Before I had babies I was ridiculously judgmental about parents who put their kids on a leashes. "What do they think they're teaching their kids by putting them on leashes?!" I would say to myself, incredulously and as I looked down from my high horse. Now that I'm a parent, though, I'm confident I can explain the things you're teaching your kid when you put them on a leash.
Eventually, my babies became toddlers and my judgment faded as a whole new world of terrifying possibilities came into view. The boundaries of these possibilities were limitless, which included but were certainly not limited to: the possibility of my wandering toddler getting run over by a car, the possibility of my curious child getting squished by a life-sized Thomas The Tank Engine, and the possibility of me and my pregnant belly not being able to keep up with my toddler and, as result, they end up getting lost.
Because my toddlers were prone to wandering, my partner and I had a really hard time leaving the house with all of our children in tow. In fact, we were kind of housebound for at least two years. Being confronted with the question of "to leash or not to leash" was one of the first times I realized that sometimes you've got to make a decision that is truly best for your family and regardless of the optics. Besides, putting my kid on a leash actually allowed me to teach my kids a few valuable lessons, including the following:
Their Safety Is Important
More important than the snide remarks of passersby about my child being on a leash.
It's not safe for me to let a kid with a propensity for wandering to just walk towards traffic or whatever else. It's also not fair to either of us to stay home until my kid can learn not to wander when we're all in public.

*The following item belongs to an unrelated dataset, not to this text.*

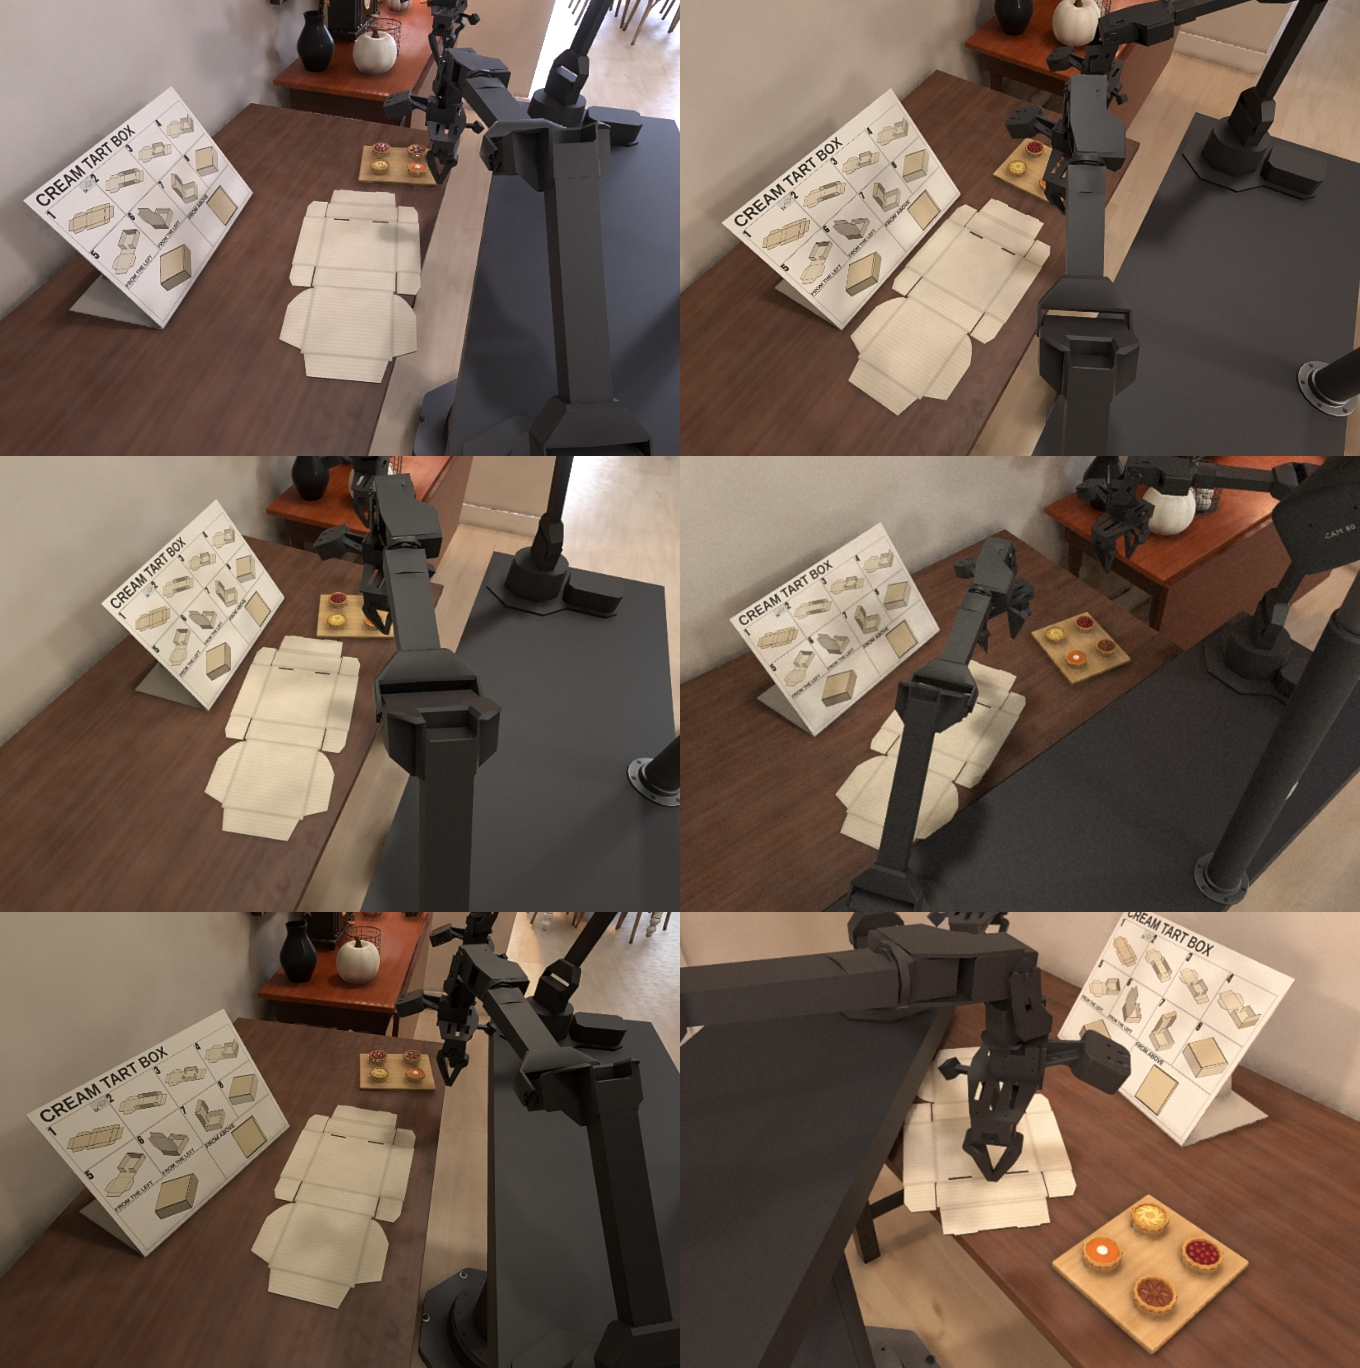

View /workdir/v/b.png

Their Aimless Wandering Is Not Safe
When a child is 1 or 2, wandering is inherently unsafe. My child, who was eventually diagnosed as autistic, has always been a wanderer. Even at 18-months-old, my kid preferred to walk for miles rather than play on the playground. They gave up the stroller as soon as they could walk and would walk until utter exhaustion. Like a shark, they never sat still and couldn't process the dangers of wandering out into the street, wandering in front of shopping carts, or wandering directly into a passersby. Putting them on a leash helped teach them that wandering without restriction wasn't safe and, as a result, wasn't allowed.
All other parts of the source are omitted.